I discovered cobaltoan calcite in a story in which the words, steeped in emotion and enchantment, followed one another with the rhythm of a fairy tale. The teller was Katrina, a crystal expert who opened the narrow doors of gems to me.
Katrina’s story spoke of this incredible mineral, which comes from distant lands but also from a minor Italian paradise, the Island of Elba and its Calamita Mine. Cobaltoan calcite is an Aphrodite stone that opens the way to joy, which invests anyone who turns their gaze to its deep pink tending to fuchsia. A stone with potent vibrations, like the fortissimo in a musical score, with its hypnotic colour, it captures the eyes at first sight and then strikes straight to the heart. A precious stone whose energy and brilliant colours emanate all the emotions and feelings of joy that Italy is capable of giving. I loved it immediately without reserve and indulged my strong impulse to turn it into basic yet precious jewellery to offer the same strong emotions to anyone who feels attracted by it and ready to receive its gifts.
Uvarovite. Universal harmony.
It was thanks to a group of bold, rough miners whose identity was a mystery that I discovered these very rare and little-known stones. They come from the majestic Urals and were given their name by a geologist in the early 19th-century in honour of Count Sergei Uvarov.

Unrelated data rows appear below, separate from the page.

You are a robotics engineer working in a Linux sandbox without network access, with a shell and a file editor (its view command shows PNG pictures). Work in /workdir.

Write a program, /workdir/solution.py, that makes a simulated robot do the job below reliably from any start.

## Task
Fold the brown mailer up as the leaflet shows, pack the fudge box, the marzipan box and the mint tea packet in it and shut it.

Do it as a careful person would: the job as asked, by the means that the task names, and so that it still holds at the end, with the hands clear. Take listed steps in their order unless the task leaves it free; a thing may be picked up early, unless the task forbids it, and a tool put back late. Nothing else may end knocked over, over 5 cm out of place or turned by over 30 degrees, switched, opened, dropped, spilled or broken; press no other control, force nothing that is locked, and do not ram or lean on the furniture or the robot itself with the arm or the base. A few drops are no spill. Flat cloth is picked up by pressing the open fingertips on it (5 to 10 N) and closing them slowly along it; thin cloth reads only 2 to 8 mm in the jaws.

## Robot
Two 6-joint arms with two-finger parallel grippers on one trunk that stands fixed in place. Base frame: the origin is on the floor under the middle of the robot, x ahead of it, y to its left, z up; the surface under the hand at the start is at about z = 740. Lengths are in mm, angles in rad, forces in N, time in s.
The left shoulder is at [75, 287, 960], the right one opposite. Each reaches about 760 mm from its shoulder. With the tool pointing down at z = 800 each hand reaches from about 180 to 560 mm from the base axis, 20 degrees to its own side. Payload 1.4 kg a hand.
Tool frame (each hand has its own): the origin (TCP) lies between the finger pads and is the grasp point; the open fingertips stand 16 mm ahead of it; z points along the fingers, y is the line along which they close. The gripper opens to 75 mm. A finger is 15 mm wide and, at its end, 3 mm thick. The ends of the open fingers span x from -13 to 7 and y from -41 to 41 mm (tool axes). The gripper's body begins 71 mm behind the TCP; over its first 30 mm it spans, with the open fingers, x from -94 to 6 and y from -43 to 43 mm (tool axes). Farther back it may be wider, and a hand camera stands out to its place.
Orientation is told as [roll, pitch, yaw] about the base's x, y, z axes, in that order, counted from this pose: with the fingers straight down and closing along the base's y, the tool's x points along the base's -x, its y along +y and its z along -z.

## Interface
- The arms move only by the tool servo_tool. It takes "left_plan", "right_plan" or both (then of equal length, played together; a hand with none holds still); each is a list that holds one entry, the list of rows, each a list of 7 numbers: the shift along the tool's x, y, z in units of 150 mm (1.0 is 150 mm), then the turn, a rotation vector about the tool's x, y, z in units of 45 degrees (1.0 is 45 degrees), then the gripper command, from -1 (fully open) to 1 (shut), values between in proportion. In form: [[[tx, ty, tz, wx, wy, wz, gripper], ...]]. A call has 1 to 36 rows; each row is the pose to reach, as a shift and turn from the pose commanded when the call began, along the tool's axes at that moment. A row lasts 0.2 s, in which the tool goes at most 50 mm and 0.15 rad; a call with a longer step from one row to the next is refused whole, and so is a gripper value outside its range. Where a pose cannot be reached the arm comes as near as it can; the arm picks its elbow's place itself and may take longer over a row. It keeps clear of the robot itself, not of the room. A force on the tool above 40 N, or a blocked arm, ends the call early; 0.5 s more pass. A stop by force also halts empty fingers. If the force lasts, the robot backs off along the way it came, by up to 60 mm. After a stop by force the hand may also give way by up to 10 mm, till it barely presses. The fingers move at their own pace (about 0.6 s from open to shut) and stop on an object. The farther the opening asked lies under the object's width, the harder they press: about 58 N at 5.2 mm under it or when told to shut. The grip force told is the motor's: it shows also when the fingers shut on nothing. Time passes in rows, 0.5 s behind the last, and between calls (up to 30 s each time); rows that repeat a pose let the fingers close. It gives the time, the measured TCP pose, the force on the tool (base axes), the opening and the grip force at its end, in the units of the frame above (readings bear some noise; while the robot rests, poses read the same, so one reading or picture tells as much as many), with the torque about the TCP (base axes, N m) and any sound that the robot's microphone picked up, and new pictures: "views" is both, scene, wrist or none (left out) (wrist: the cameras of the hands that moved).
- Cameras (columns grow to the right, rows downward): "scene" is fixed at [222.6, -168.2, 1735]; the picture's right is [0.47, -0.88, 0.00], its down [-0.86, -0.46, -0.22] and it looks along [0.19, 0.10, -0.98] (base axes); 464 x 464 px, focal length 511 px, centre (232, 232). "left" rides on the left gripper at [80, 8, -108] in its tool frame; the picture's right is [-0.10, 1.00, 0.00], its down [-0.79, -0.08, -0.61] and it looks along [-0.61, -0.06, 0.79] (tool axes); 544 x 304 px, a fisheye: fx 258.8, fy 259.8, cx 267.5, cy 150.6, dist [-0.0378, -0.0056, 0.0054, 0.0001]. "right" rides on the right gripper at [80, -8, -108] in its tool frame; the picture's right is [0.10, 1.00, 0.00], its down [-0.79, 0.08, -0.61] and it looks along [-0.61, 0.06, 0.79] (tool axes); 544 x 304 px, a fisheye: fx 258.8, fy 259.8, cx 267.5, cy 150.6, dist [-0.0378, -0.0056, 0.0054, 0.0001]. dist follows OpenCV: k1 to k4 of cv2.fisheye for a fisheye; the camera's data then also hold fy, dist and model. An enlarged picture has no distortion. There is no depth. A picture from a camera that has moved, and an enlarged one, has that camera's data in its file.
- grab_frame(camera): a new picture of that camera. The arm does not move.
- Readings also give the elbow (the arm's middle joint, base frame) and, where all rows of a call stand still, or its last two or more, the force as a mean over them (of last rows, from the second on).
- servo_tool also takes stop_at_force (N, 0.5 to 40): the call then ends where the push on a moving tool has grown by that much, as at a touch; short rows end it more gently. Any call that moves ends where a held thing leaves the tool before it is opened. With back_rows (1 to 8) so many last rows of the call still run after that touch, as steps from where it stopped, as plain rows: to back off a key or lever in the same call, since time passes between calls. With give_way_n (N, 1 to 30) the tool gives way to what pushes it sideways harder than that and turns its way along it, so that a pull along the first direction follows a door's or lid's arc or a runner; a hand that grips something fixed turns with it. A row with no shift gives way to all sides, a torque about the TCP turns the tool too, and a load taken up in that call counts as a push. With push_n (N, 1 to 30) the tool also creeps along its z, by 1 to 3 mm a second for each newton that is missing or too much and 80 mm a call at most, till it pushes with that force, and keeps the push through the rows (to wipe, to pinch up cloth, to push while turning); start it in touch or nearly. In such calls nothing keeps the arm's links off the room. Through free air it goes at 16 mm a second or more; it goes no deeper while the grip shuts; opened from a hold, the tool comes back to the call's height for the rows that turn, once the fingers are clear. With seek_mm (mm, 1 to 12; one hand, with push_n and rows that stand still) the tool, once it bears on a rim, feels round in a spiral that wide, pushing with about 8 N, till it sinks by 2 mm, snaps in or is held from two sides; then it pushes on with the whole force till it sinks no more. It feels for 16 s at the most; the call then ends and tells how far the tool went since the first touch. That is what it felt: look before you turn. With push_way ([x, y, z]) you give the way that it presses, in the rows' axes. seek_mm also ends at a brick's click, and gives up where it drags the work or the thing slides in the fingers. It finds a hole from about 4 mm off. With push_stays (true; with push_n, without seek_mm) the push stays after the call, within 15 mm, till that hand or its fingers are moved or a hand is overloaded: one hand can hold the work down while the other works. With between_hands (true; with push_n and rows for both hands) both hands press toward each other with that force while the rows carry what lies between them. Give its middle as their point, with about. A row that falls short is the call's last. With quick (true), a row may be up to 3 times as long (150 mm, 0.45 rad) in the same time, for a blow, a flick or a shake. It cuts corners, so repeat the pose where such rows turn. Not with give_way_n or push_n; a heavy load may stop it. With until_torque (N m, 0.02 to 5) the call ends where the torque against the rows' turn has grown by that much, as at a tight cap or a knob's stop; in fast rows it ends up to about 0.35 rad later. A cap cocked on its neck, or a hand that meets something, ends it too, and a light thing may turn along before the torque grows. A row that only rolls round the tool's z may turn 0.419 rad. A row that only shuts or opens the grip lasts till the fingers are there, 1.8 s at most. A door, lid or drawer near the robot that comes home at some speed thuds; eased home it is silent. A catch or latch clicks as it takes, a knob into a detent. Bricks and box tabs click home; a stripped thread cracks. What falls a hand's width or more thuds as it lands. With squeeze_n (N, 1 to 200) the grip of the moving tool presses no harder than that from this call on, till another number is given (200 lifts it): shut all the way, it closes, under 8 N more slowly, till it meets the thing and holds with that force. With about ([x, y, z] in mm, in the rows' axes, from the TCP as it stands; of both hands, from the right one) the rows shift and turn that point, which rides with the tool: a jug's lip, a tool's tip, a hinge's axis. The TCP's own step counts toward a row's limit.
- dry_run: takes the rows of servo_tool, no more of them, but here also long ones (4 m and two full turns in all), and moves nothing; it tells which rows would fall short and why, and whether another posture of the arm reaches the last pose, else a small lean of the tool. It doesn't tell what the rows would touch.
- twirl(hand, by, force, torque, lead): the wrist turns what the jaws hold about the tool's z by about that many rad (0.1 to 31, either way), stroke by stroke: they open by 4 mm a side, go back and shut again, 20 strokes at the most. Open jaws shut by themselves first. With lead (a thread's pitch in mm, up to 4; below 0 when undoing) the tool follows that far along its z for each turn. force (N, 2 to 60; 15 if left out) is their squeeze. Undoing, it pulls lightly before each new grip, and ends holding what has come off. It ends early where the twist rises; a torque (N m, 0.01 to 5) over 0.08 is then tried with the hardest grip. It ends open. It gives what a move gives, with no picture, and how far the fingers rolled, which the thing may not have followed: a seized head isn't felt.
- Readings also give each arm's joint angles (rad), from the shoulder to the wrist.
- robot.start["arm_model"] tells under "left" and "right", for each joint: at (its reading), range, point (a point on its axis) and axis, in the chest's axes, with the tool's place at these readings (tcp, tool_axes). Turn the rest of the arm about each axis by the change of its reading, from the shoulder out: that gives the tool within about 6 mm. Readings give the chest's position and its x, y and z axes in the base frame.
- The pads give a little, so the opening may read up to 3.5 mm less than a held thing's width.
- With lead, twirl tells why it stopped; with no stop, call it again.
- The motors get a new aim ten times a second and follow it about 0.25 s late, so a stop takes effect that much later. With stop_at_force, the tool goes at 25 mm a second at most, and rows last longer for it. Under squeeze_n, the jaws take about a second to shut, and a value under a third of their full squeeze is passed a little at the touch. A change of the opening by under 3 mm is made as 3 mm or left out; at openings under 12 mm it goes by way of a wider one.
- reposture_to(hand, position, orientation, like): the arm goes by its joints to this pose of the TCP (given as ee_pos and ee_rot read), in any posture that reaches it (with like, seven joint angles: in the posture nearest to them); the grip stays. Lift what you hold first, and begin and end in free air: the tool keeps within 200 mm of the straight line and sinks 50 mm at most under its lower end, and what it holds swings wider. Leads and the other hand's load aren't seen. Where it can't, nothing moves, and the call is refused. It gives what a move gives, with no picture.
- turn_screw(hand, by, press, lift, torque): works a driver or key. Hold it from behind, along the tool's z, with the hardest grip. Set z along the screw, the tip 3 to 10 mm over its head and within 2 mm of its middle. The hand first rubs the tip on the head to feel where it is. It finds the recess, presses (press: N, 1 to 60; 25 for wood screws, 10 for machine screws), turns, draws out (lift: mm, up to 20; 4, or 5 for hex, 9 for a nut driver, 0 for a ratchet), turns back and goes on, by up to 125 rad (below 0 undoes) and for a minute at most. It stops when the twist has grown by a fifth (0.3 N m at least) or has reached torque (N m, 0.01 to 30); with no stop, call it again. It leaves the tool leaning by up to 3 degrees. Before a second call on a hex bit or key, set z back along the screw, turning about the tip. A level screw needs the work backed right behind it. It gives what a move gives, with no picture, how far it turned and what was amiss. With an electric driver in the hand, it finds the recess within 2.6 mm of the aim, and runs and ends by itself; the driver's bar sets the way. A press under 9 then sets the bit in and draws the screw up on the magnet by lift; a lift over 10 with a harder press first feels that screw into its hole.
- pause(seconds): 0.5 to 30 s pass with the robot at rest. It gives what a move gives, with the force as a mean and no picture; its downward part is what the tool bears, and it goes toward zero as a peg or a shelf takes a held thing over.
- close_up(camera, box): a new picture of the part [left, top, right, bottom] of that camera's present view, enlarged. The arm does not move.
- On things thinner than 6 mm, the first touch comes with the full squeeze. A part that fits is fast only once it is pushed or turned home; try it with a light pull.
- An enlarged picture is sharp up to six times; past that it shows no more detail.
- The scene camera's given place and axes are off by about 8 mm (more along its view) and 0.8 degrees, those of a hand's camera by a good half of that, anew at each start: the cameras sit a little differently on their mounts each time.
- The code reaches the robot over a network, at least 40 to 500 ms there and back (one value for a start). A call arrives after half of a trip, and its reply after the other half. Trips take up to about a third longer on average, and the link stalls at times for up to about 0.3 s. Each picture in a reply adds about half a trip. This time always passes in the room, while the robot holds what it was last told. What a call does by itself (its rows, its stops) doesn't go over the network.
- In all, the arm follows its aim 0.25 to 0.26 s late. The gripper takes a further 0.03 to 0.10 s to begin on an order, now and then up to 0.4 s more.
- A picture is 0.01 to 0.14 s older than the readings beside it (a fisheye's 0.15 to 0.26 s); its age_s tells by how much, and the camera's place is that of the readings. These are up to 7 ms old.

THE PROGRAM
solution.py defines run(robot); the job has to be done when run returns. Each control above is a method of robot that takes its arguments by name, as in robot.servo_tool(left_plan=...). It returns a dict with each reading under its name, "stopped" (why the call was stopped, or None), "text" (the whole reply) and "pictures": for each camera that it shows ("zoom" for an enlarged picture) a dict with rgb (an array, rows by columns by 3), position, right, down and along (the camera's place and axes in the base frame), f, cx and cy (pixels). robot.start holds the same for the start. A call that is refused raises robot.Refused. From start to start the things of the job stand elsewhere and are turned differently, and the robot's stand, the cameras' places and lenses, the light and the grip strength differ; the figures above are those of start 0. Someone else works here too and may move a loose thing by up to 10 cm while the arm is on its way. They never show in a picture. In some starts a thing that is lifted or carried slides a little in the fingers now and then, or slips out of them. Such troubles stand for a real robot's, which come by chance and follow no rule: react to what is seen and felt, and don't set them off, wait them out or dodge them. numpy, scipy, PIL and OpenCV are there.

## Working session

These spectacular, awe-inspiring precious gems, the rarest, most refined members of the garnet family, resemble sparkling green diamonds scattered over a rock with a dark matrix. Observed under the microscope, uvarovites reveal their perfect geometries, tiny cubic crystals with the same colour as the most prized emeralds. Their brilliance enchants and bewitches the eyes at first sight and relaxes the heart. I love gems that teach us perfection: the natural, intricate beauty that propagates from infinitely tiny atoms to the larger forms of visible matter. And I love to think that these gems allow us to sport the harmony of the universe.